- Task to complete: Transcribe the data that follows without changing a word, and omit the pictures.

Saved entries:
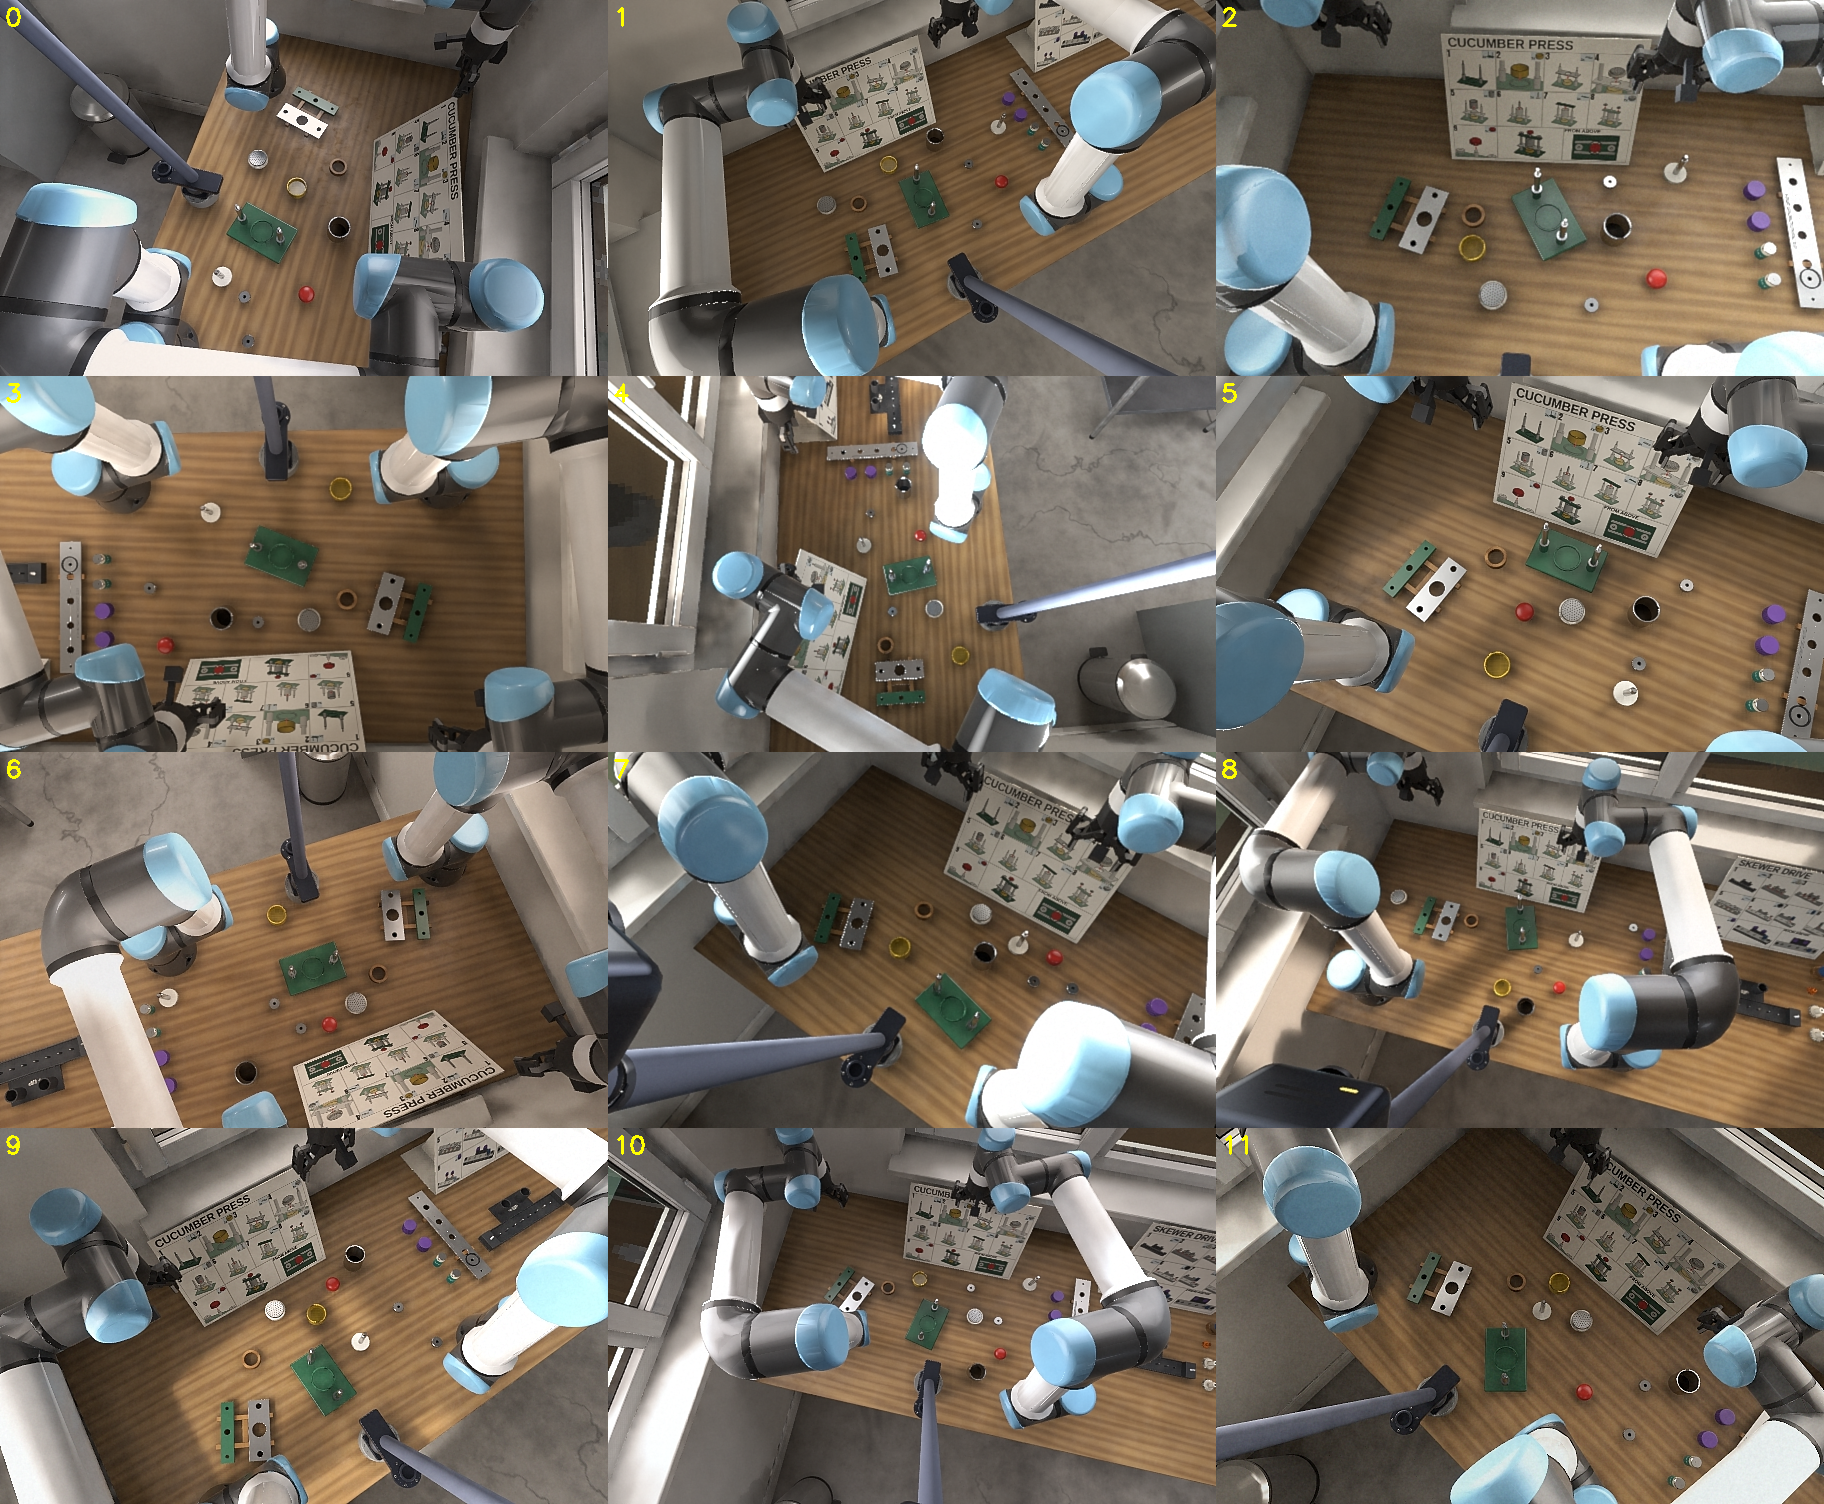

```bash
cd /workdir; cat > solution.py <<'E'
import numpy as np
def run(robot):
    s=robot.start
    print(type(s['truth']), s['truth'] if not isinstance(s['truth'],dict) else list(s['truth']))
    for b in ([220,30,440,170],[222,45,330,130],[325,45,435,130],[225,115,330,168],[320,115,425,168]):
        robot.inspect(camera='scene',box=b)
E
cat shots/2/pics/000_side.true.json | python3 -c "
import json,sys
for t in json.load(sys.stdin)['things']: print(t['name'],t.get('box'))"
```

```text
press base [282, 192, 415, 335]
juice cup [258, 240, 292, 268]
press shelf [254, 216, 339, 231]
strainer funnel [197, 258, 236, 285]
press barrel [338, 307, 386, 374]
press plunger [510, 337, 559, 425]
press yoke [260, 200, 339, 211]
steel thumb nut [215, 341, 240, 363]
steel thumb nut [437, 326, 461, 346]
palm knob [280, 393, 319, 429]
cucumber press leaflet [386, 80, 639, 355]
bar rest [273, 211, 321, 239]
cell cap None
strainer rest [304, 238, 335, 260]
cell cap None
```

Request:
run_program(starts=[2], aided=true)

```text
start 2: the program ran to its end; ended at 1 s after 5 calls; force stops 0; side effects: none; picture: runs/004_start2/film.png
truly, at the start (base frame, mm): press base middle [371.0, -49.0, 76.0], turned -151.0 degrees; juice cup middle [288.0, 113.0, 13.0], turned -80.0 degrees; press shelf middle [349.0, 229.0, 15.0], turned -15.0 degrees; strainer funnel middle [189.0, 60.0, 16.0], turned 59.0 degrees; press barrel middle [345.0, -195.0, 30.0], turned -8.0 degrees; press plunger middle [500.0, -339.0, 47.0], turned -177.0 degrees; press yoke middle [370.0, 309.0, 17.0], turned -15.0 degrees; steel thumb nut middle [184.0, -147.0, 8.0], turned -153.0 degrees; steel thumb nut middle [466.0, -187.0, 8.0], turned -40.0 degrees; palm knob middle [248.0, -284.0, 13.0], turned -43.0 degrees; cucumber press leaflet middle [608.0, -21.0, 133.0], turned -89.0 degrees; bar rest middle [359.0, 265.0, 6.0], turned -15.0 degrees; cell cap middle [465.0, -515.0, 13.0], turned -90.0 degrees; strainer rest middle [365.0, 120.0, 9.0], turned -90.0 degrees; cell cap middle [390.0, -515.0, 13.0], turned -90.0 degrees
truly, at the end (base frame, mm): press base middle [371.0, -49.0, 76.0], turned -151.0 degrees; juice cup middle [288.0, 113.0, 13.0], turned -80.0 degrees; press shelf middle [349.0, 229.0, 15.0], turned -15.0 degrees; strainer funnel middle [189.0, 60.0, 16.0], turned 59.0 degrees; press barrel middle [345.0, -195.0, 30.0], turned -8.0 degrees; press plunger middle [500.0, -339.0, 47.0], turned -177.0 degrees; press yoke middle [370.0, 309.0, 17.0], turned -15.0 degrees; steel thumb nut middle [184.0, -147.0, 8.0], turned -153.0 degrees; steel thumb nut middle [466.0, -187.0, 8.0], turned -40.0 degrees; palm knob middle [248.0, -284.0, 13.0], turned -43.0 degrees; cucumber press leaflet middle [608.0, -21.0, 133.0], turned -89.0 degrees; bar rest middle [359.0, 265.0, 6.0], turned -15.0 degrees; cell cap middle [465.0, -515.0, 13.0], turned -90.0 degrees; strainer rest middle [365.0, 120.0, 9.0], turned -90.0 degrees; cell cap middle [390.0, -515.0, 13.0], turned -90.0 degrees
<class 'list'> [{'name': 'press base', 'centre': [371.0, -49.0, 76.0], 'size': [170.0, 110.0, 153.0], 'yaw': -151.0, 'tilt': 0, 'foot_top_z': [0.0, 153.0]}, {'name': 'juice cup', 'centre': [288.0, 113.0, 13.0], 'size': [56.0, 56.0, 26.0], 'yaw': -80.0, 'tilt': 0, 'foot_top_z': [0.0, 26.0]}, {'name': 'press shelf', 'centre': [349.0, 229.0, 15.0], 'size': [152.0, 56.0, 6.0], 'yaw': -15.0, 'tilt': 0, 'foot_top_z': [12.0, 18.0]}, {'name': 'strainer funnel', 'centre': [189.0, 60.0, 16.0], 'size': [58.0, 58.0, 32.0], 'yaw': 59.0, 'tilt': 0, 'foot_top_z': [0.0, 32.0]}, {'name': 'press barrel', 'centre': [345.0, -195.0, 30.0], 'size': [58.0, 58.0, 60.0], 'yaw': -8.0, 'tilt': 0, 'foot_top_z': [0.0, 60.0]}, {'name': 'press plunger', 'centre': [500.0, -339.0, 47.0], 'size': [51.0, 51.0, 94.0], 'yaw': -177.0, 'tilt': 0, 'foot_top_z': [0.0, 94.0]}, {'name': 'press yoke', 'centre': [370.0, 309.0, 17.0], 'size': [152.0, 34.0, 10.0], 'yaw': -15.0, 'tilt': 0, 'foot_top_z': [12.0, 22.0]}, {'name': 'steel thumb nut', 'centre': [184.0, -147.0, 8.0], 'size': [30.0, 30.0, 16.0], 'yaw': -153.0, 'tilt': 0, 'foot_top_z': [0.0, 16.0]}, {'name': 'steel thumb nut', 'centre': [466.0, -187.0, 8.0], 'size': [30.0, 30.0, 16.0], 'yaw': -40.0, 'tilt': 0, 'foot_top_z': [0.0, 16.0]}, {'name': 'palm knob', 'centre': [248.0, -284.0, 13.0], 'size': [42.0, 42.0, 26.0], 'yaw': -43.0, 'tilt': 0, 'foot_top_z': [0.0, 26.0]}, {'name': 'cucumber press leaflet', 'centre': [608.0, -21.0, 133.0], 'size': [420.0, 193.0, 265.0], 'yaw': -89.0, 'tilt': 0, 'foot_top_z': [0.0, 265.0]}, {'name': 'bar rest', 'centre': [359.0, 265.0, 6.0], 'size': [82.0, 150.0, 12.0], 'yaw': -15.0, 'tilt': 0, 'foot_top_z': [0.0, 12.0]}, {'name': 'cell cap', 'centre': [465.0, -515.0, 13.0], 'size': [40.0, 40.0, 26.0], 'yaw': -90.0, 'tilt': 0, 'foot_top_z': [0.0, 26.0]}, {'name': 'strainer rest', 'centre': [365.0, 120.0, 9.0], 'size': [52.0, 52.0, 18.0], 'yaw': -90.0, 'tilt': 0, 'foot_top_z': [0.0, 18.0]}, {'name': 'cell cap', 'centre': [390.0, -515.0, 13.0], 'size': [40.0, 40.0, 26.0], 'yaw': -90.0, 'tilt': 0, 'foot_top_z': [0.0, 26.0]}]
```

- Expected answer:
```bash
cd /workdir; cat > solution.py <<'E'
import numpy as np
def run(robot):
    s=robot.start
    print(type(s['truth']), s['truth'] if not isinstance(s['truth'],dict) else list(s['truth']))
    for b in ([220,30,440,170],[222,45,330,130],[325,45,435,130],[225,115,330,168],[320,115,425,168]):
        robot.inspect(camera='scene',box=b)
E
cat shots/2/pics/000_side.true.json | python3 -c "
import json,sys
for t in json.load(sys.stdin)['things']: print(t['name'],t.get('box'))"
```

```text
press base [282, 192, 415, 335]
juice cup [258, 240, 292, 268]
press shelf [254, 216, 339, 231]
strainer funnel [197, 258, 236, 285]
press barrel [338, 307, 386, 374]
press plunger [510, 337, 559, 425]
press yoke [260, 200, 339, 211]
steel thumb nut [215, 341, 240, 363]
steel thumb nut [437, 326, 461, 346]
palm knob [280, 393, 319, 429]
cucumber press leaflet [386, 80, 639, 355]
bar rest [273, 211, 321, 239]
cell cap None
strainer rest [304, 238, 335, 260]
cell cap None
```

Request:
run_program(starts=[2], aided=true)

```text
start 2: the program ran to its end; ended at 1 s after 5 calls; force stops 0; side effects: none; picture: runs/004_start2/film.png
truly, at the start (base frame, mm): press base middle [371.0, -49.0, 76.0], turned -151.0 degrees; juice cup middle [288.0, 113.0, 13.0], turned -80.0 degrees; press shelf middle [349.0, 229.0, 15.0], turned -15.0 degrees; strainer funnel middle [189.0, 60.0, 16.0], turned 59.0 degrees; press barrel middle [345.0, -195.0, 30.0], turned -8.0 degrees; press plunger middle [500.0, -339.0, 47.0], turned -177.0 degrees; press yoke middle [370.0, 309.0, 17.0], turned -15.0 degrees; steel thumb nut middle [184.0, -147.0, 8.0], turned -153.0 degrees; steel thumb nut middle [466.0, -187.0, 8.0], turned -40.0 degrees; palm knob middle [248.0, -284.0, 13.0], turned -43.0 degrees; cucumber press leaflet middle [608.0, -21.0, 133.0], turned -89.0 degrees; bar rest middle [359.0, 265.0, 6.0], turned -15.0 degrees; cell cap middle [465.0, -515.0, 13.0], turned -90.0 degrees; strainer rest middle [365.0, 120.0, 9.0], turned -90.0 degrees; cell cap middle [390.0, -515.0, 13.0], turned -90.0 degrees
truly, at the end (base frame, mm): press base middle [371.0, -49.0, 76.0], turned -151.0 degrees; juice cup middle [288.0, 113.0, 13.0], turned -80.0 degrees; press shelf middle [349.0, 229.0, 15.0], turned -15.0 degrees; strainer funnel middle [189.0, 60.0, 16.0], turned 59.0 degrees; press barrel middle [345.0, -195.0, 30.0], turned -8.0 degrees; press plunger middle [500.0, -339.0, 47.0], turned -177.0 degrees; press yoke middle [370.0, 309.0, 17.0], turned -15.0 degrees; steel thumb nut middle [184.0, -147.0, 8.0], turned -153.0 degrees; steel thumb nut middle [466.0, -187.0, 8.0], turned -40.0 degrees; palm knob middle [248.0, -284.0, 13.0], turned -43.0 degrees; cucumber press leaflet middle [608.0, -21.0, 133.0], turned -89.0 degrees; bar rest middle [359.0, 265.0, 6.0], turned -15.0 degrees; cell cap middle [465.0, -515.0, 13.0], turned -90.0 degrees; strainer rest middle [365.0, 120.0, 9.0], turned -90.0 degrees; cell cap middle [390.0, -515.0, 13.0], turned -90.0 degrees
<class 'list'> [{'name': 'press base', 'centre': [371.0, -49.0, 76.0], 'size': [170.0, 110.0, 153.0], 'yaw': -151.0, 'tilt': 0, 'foot_top_z': [0.0, 153.0]}, {'name': 'juice cup', 'centre': [288.0, 113.0, 13.0], 'size': [56.0, 56.0, 26.0], 'yaw': -80.0, 'tilt': 0, 'foot_top_z': [0.0, 26.0]}, {'name': 'press shelf', 'centre': [349.0, 229.0, 15.0], 'size': [152.0, 56.0, 6.0], 'yaw': -15.0, 'tilt': 0, 'foot_top_z': [12.0, 18.0]}, {'name': 'strainer funnel', 'centre': [189.0, 60.0, 16.0], 'size': [58.0, 58.0, 32.0], 'yaw': 59.0, 'tilt': 0, 'foot_top_z': [0.0, 32.0]}, {'name': 'press barrel', 'centre': [345.0, -195.0, 30.0], 'size': [58.0, 58.0, 60.0], 'yaw': -8.0, 'tilt': 0, 'foot_top_z': [0.0, 60.0]}, {'name': 'press plunger', 'centre': [500.0, -339.0, 47.0], 'size': [51.0, 51.0, 94.0], 'yaw': -177.0, 'tilt': 0, 'foot_top_z': [0.0, 94.0]}, {'name': 'press yoke', 'centre': [370.0, 309.0, 17.0], 'size': [152.0, 34.0, 10.0], 'yaw': -15.0, 'tilt': 0, 'foot_top_z': [12.0, 22.0]}, {'name': 'steel thumb nut', 'centre': [184.0, -147.0, 8.0], 'size': [30.0, 30.0, 16.0], 'yaw': -153.0, 'tilt': 0, 'foot_top_z': [0.0, 16.0]}, {'name': 'steel thumb nut', 'centre': [466.0, -187.0, 8.0], 'size': [30.0, 30.0, 16.0], 'yaw': -40.0, 'tilt': 0, 'foot_top_z': [0.0, 16.0]}, {'name': 'palm knob', 'centre': [248.0, -284.0, 13.0], 'size': [42.0, 42.0, 26.0], 'yaw': -43.0, 'tilt': 0, 'foot_top_z': [0.0, 26.0]}, {'name': 'cucumber press leaflet', 'centre': [608.0, -21.0, 133.0], 'size': [420.0, 193.0, 265.0], 'yaw': -89.0, 'tilt': 0, 'foot_top_z': [0.0, 265.0]}, {'name': 'bar rest', 'centre': [359.0, 265.0, 6.0], 'size': [82.0, 150.0, 12.0], 'yaw': -15.0, 'tilt': 0, 'foot_top_z': [0.0, 12.0]}, {'name': 'cell cap', 'centre': [465.0, -515.0, 13.0], 'size': [40.0, 40.0, 26.0], 'yaw': -90.0, 'tilt': 0, 'foot_top_z': [0.0, 26.0]}, {'name': 'strainer rest', 'centre': [365.0, 120.0, 9.0], 'size': [52.0, 52.0, 18.0], 'yaw': -90.0, 'tilt': 0, 'foot_top_z': [0.0, 18.0]}, {'name': 'cell cap', 'centre': [390.0, -515.0, 13.0], 'size': [40.0, 40.0, 26.0], 'yaw': -90.0, 'tilt': 0, 'foot_top_z': [0.0, 26.0]}]
```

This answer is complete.